I heard many times from parents, teachers, lovers, husband, etc., that I needed to do this or that to be better or what have you. I spent YEARS being invalidated. I drank because it made me feel better. Drinking and drugging, and yes, sex, saved my life. Absolutely. My first suicide attempt was at the age of 11. ELEVEN.
Those activities stopped saving my life in my early 30’s and they started killing me. It was very difficult for me to accept that the one friend I knew I had, that had saved my life, that was my rock, had turned on me and was now killing me. That I had to give it up, overnight, and do and be someone else some other way.
I’ve spent almost 13 years discovering who I am. 12 years in recovery doing some very difficult and very worthwhle work. When was the last time YOU did a searching and fearless moral inventory of yourself and then told someone else all your sad little secrets? How many times have you done that? I am not better than you because I have done this numerous times. I’m just saying that do not for one moment think I have no experience with mental health, mental illness, and recovery. I’ve spent 12 years discovering that my feelings, my thoughts, my actions are just fine. I am a good person. That it is okay to be angry or sad or, dare I say it or do it, JOYOUS. To vent my feelings. To speak my peace and move on. As long as I don’t build a house or camp there in that spiritual wasteland, I can visit for a couple minutes. It is incredibly healthy to vent feelings instead of drink over them, deny them, screw them, or stuff them.
I am just fine. Fabulous even. And I’ve never ever been happier. Because today, instead of stuffing how I am feeling and trying to change how I feel, I feel my feelings. I experience them. I express them. And I move on. It is a very healthy way to live my life. I do not dwell. I express and move.
If you see me writing the same posts over and over and over about the same sad lines or behavior and it’s becoming really obvious that I can’t move on from some very deep hurt, that I really am bogging down AND AND AND you are a friend who I speak to outside of this blog, PLEASE, write me privately.
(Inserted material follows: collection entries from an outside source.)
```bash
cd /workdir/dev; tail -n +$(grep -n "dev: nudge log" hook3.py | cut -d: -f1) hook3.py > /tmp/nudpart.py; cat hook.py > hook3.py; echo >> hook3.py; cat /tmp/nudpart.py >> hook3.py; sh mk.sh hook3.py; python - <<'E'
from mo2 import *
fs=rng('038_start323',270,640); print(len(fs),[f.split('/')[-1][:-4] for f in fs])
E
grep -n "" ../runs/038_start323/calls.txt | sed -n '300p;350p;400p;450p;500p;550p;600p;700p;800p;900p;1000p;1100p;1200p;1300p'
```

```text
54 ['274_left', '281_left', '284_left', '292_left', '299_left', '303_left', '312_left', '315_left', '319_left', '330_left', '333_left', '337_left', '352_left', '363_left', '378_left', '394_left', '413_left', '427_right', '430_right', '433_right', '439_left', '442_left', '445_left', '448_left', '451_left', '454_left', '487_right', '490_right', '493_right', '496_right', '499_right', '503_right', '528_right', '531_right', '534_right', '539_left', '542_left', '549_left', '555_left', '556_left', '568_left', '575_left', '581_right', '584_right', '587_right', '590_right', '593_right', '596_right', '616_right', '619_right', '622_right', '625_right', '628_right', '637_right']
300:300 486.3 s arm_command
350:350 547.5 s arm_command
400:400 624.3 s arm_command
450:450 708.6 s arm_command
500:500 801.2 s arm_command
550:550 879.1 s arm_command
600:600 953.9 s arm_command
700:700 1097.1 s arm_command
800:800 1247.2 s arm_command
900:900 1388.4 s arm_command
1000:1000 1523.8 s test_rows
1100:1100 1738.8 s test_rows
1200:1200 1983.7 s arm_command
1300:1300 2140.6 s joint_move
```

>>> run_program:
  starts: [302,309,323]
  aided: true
Tell me you are worried. Tell me you love me. Offer to help.
BUT DO NOT EVER EVER EVER tell me, in my own blog to not feel my feelings, that I should change my feelings or my actions, that you have a better way. That I should be nice. Fuck nice. Nice nearly killed me. And then so did anger. Today I believe I have a pretty darned good balance. I feel so many different emotions in the course of one day, I know I’m okay. To be able to be angry for 10 minutes and not have it change the fact that I’m happy today? Is a Gift from the Divine. I? Am Divine. Just the way I am. And so are you. But trust me, we will get on better the less you try to mold me into what you think the Divine looks like.
This IS my life right? Who is anyone other than me, the person living this life, to declare what lessons I need to learn? I would rather fuck up royally and learn a good lesson than allow a total stranger to dictate to me who I am, how I should feel, etc.
You want to validate me? Great. Otherwise, save it for someone who needs it. I? Do not.